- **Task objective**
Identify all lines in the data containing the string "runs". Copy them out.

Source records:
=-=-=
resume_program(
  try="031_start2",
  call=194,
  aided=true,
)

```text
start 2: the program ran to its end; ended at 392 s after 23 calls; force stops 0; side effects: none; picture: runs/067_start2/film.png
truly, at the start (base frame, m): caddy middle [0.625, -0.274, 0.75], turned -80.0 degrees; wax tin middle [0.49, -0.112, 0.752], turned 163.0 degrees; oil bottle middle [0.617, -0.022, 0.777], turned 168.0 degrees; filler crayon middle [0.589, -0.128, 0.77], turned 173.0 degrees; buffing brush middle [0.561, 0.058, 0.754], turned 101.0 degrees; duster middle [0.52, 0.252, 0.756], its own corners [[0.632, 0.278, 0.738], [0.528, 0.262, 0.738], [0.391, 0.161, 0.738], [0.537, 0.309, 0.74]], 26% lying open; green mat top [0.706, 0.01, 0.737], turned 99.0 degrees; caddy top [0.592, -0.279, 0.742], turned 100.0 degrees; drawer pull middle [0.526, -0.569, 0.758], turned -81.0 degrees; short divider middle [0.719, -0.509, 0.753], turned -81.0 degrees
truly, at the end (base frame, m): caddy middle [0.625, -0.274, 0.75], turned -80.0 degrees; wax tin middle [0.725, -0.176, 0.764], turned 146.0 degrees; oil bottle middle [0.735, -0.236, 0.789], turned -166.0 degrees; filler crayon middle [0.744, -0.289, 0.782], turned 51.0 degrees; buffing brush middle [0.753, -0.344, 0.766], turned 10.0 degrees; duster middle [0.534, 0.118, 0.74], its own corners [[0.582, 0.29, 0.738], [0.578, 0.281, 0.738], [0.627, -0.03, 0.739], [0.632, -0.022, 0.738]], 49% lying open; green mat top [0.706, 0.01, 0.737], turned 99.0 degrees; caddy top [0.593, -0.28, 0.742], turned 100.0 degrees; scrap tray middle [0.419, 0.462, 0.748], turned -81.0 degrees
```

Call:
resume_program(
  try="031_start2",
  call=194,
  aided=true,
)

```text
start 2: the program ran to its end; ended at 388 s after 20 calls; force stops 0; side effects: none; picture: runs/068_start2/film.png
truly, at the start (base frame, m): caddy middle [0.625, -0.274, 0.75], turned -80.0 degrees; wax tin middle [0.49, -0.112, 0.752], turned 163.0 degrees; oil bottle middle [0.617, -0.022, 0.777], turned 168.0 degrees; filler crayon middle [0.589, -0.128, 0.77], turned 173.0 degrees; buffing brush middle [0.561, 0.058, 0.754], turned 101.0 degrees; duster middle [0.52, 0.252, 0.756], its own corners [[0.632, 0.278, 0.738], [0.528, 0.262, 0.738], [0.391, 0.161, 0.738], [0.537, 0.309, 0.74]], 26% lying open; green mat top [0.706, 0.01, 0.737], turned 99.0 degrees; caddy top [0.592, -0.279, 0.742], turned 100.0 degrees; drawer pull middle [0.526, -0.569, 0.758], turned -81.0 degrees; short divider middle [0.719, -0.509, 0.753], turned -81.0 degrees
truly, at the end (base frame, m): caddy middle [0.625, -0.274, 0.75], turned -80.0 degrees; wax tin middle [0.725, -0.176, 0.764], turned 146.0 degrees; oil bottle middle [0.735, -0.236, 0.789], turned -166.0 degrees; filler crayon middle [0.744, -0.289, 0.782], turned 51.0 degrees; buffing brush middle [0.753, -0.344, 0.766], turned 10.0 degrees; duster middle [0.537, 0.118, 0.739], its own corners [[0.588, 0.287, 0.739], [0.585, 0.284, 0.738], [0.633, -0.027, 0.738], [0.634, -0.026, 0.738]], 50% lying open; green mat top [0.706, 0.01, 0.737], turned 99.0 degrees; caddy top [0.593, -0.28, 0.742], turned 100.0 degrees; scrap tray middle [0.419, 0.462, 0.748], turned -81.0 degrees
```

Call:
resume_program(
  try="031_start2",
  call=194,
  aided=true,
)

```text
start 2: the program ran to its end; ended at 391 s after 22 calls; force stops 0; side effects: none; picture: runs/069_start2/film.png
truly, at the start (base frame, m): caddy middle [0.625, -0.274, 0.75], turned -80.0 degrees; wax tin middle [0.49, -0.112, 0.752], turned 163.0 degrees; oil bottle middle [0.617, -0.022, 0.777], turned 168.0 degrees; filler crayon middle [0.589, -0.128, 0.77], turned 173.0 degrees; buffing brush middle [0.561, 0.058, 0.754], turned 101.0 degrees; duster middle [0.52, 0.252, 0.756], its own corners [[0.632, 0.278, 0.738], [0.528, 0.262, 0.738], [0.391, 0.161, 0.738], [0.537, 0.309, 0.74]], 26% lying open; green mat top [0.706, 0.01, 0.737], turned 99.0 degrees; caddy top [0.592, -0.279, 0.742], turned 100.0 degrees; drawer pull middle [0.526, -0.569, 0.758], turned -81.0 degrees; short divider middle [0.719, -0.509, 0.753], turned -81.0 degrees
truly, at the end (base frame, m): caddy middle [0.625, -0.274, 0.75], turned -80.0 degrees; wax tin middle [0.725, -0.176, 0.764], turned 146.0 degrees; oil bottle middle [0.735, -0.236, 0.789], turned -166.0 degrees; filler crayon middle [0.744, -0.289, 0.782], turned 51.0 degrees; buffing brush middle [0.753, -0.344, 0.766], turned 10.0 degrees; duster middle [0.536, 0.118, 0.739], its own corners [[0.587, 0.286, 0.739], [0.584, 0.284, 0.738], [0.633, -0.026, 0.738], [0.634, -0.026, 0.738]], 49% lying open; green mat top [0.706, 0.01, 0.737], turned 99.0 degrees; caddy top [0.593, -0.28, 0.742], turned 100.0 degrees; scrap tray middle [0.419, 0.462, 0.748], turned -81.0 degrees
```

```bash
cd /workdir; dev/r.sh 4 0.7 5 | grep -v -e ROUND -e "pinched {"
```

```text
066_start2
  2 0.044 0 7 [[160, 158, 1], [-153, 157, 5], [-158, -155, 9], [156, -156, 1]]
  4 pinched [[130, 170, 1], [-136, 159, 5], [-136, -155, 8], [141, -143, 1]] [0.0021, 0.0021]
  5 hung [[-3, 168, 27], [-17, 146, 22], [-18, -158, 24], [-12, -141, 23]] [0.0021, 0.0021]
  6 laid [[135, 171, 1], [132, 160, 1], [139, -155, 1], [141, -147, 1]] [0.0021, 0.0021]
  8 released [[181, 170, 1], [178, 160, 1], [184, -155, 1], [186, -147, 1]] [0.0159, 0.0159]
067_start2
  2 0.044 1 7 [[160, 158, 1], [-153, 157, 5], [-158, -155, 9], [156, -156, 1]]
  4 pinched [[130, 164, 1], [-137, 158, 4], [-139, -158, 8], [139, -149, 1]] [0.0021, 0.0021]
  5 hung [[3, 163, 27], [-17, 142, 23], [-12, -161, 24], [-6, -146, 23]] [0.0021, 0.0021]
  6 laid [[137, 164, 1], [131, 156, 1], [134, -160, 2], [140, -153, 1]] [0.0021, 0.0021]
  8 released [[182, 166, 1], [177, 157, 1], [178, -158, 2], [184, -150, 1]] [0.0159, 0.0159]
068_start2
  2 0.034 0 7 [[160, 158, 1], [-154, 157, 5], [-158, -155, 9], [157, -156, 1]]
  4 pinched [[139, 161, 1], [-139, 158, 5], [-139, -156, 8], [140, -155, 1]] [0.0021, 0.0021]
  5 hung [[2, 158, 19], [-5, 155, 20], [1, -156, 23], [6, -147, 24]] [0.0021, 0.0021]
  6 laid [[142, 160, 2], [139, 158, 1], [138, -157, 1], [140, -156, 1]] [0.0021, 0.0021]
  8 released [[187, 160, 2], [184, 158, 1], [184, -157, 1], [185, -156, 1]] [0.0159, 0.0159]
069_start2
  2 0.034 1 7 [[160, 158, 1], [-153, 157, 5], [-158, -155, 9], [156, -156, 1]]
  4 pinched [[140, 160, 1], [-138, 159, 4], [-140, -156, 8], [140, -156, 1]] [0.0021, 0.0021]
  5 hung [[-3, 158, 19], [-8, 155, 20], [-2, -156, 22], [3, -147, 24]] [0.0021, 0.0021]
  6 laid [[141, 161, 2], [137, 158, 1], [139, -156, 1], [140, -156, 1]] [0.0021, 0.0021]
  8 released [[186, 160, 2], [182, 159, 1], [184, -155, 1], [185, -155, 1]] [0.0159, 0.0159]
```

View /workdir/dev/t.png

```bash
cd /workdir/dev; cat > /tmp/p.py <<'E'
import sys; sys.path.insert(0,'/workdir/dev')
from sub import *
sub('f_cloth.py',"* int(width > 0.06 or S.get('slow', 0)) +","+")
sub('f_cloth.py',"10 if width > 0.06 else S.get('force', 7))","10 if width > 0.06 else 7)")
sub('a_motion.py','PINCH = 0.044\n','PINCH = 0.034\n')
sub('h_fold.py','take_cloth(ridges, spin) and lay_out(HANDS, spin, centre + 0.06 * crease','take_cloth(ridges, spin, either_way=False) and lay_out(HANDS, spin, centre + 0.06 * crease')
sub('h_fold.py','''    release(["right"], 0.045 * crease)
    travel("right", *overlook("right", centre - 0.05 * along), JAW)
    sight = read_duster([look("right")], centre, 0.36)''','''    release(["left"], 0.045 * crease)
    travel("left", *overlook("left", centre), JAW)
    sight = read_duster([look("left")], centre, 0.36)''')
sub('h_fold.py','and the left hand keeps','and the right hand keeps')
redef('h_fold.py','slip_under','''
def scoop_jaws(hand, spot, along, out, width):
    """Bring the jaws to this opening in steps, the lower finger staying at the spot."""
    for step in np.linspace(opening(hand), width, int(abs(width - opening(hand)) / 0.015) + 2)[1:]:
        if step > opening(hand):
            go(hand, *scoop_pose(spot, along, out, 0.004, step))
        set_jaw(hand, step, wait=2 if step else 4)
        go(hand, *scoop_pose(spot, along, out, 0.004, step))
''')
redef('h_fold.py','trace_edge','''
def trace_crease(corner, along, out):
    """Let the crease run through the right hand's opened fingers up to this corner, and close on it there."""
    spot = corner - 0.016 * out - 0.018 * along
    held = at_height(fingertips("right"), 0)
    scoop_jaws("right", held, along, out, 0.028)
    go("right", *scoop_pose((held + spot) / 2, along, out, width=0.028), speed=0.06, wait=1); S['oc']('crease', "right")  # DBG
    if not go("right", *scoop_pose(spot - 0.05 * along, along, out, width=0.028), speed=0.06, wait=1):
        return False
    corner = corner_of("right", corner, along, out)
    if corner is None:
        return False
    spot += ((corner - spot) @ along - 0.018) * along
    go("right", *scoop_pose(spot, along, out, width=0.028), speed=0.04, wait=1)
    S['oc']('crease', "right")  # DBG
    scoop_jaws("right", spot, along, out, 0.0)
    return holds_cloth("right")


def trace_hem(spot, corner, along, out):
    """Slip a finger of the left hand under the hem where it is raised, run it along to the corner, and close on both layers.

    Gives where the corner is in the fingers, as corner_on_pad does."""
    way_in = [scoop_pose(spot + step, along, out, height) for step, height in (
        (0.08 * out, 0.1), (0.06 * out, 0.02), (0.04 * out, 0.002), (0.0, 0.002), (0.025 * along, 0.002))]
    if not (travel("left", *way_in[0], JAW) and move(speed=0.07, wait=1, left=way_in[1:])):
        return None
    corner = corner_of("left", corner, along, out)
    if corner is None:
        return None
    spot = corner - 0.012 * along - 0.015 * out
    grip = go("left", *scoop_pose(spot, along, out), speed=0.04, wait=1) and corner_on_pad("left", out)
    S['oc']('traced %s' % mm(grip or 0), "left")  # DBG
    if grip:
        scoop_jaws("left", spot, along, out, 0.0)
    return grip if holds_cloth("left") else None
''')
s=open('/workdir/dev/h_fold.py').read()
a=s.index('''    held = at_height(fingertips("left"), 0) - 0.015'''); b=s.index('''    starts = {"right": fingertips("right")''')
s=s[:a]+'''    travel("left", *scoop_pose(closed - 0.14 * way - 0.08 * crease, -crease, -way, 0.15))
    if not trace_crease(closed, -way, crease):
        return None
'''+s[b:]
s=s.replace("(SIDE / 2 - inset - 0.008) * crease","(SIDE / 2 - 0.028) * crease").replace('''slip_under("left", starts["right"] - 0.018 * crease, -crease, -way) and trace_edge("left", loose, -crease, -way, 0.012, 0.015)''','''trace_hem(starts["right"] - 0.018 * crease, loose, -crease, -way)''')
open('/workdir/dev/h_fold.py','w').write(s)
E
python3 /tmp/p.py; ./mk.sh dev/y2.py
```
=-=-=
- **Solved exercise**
start 2: the program ran to its end; ended at 392 s after 23 calls; force stops 0; side effects: none; picture: runs/067_start2/film.png
start 2: the program ran to its end; ended at 388 s after 20 calls; force stops 0; side effects: none; picture: runs/068_start2/film.png
start 2: the program ran to its end; ended at 391 s after 22 calls; force stops 0; side effects: none; picture: runs/069_start2/film.png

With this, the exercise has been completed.